£1m of cryptocurrency scams reported to Santander monthly
Around £1 million-worth of cryptocurrency scams are being reported to Santander UK by its customers each month.
The bank said it has recently seen an increase in the value of such cases, which can involve a fraudster taking over a victim’s computer and freezing them out of their accounts.
Customers may see adverts online for cryptocurrency investment “opportunities”, or be introduced to them by other social media users, and adverts can appear to be endorsed by celebrities.
After sharing their contact details, victims are then offered “high returns” and they may be put under pressure to invest.
The customer may then be told to download software to support them opening cryptocurrency accounts. The remote access software gives the fraudster full access to the computer.
After the victim has opened cryptocurrency accounts and deposited money, the fraudster takes over and freezes the customer out of their account.
Santander said those affected should tell their bank immediately and if they have downloaded software they should turn off and unplug their computer and not use it until the software has been removed and the computer checked by a technician.

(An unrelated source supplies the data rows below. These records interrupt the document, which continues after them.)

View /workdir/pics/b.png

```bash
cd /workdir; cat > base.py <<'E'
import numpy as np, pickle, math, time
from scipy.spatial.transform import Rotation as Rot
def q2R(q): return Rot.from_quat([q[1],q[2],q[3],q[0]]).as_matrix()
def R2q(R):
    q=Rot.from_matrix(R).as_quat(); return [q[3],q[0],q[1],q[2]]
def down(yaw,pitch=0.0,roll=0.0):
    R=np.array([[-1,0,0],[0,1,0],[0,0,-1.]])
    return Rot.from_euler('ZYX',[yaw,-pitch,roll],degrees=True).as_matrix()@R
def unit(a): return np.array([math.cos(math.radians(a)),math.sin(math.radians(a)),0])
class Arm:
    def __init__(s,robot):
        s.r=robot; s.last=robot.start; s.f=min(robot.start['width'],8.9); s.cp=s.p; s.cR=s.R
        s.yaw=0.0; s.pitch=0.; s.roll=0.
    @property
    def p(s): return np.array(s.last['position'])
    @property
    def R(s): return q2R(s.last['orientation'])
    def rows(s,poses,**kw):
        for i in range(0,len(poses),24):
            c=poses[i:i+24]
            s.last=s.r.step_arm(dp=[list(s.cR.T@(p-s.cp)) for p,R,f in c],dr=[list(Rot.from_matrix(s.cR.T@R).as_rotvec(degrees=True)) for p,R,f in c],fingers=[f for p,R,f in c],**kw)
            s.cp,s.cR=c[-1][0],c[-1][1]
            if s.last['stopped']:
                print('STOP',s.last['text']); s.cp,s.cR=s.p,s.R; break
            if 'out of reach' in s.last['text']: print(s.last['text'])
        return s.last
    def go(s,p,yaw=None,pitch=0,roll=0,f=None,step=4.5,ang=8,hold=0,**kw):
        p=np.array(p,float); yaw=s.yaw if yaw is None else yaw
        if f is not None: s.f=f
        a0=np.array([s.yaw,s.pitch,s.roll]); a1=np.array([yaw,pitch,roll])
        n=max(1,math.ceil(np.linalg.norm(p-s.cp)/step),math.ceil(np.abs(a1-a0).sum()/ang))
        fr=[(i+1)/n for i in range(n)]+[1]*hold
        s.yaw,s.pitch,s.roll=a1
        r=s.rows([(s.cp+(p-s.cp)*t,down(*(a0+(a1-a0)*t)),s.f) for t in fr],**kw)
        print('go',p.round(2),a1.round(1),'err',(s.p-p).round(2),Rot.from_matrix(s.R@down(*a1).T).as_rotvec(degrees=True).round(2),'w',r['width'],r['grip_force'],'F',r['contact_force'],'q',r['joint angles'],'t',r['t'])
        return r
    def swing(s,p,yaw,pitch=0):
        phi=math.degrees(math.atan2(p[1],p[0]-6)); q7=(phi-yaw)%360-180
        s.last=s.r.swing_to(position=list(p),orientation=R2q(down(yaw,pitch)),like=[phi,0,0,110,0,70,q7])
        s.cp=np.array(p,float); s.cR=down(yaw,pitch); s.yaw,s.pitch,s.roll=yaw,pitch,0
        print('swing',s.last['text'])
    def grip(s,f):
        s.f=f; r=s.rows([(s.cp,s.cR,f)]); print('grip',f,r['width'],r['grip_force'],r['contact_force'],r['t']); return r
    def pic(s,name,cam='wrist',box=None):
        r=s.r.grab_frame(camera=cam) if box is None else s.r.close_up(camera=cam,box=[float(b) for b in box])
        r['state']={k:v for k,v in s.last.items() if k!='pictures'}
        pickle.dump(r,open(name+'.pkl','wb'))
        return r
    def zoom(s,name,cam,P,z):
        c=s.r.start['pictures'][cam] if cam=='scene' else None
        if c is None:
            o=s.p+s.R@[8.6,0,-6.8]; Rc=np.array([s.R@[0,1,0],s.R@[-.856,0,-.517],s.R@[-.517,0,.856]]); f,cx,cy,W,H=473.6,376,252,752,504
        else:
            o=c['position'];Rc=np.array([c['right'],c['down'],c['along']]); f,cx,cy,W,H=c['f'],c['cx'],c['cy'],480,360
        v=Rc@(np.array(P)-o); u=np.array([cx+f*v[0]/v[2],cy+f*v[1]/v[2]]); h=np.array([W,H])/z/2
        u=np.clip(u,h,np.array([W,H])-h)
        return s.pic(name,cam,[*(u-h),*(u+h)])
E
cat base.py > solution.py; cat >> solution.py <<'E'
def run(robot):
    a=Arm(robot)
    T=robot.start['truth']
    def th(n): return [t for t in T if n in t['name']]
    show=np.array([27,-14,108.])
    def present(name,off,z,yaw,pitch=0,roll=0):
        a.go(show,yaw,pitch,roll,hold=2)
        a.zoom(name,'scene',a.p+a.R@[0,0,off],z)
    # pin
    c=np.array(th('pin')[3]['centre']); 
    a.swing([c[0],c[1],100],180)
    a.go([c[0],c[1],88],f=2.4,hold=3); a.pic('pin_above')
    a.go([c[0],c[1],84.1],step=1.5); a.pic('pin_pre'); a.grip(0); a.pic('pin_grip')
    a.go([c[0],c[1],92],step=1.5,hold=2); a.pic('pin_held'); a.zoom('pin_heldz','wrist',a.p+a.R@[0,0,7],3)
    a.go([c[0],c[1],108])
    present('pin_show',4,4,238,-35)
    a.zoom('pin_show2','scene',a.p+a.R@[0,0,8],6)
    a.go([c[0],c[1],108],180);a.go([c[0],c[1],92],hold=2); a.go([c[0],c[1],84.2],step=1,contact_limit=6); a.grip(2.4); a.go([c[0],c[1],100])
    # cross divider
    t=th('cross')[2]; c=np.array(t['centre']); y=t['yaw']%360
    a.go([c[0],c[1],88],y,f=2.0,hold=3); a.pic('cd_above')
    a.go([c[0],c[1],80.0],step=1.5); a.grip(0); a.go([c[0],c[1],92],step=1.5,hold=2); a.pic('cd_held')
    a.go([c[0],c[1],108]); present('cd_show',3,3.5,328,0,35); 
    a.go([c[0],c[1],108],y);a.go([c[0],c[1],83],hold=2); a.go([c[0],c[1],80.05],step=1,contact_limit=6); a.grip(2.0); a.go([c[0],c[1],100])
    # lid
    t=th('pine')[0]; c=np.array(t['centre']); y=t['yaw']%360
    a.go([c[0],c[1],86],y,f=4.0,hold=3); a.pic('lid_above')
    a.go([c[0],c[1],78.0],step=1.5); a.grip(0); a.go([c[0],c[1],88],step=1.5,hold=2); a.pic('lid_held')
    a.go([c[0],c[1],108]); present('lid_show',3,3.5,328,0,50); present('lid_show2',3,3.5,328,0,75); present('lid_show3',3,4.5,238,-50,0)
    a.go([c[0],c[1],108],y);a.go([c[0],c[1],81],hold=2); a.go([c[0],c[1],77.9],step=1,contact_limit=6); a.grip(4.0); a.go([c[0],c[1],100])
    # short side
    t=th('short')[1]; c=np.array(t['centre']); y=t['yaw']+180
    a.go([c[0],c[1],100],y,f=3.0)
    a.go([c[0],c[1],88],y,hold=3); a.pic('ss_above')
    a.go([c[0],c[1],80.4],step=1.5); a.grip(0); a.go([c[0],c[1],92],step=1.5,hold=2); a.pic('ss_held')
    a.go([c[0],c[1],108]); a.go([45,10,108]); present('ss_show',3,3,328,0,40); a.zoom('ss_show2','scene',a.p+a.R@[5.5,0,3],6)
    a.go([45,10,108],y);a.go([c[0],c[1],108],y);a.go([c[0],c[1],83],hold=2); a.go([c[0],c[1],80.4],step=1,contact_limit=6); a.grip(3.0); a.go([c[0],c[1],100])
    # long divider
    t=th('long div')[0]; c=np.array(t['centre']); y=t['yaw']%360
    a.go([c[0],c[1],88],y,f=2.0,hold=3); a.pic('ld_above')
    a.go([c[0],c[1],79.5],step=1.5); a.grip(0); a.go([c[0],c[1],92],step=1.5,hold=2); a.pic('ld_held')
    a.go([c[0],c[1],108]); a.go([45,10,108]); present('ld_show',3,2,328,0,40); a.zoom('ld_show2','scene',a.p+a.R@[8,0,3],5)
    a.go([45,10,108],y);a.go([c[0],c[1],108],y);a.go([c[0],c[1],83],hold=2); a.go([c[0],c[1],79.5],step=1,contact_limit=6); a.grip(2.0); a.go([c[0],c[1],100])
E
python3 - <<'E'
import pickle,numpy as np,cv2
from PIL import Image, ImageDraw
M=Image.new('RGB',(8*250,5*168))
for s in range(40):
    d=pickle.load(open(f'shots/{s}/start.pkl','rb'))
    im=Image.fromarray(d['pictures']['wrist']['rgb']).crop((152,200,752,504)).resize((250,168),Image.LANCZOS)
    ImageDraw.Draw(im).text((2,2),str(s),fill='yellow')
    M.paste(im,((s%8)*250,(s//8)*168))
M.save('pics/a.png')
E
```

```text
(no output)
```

Chris Ainsley, Head of Fraud Control at Santander UK, said: “We’re seeing more and more cases where fraudsters use complex cryptocurrency jargon, high pressured sales tactics and fake celebrity endorsements, along with the promise of significant rewards, to lull people into a false sense of security.
“Now more than ever, it’s so important to take the time to research where your money is going before you make a payment. If you don’t, you risk simply never seeing it again.”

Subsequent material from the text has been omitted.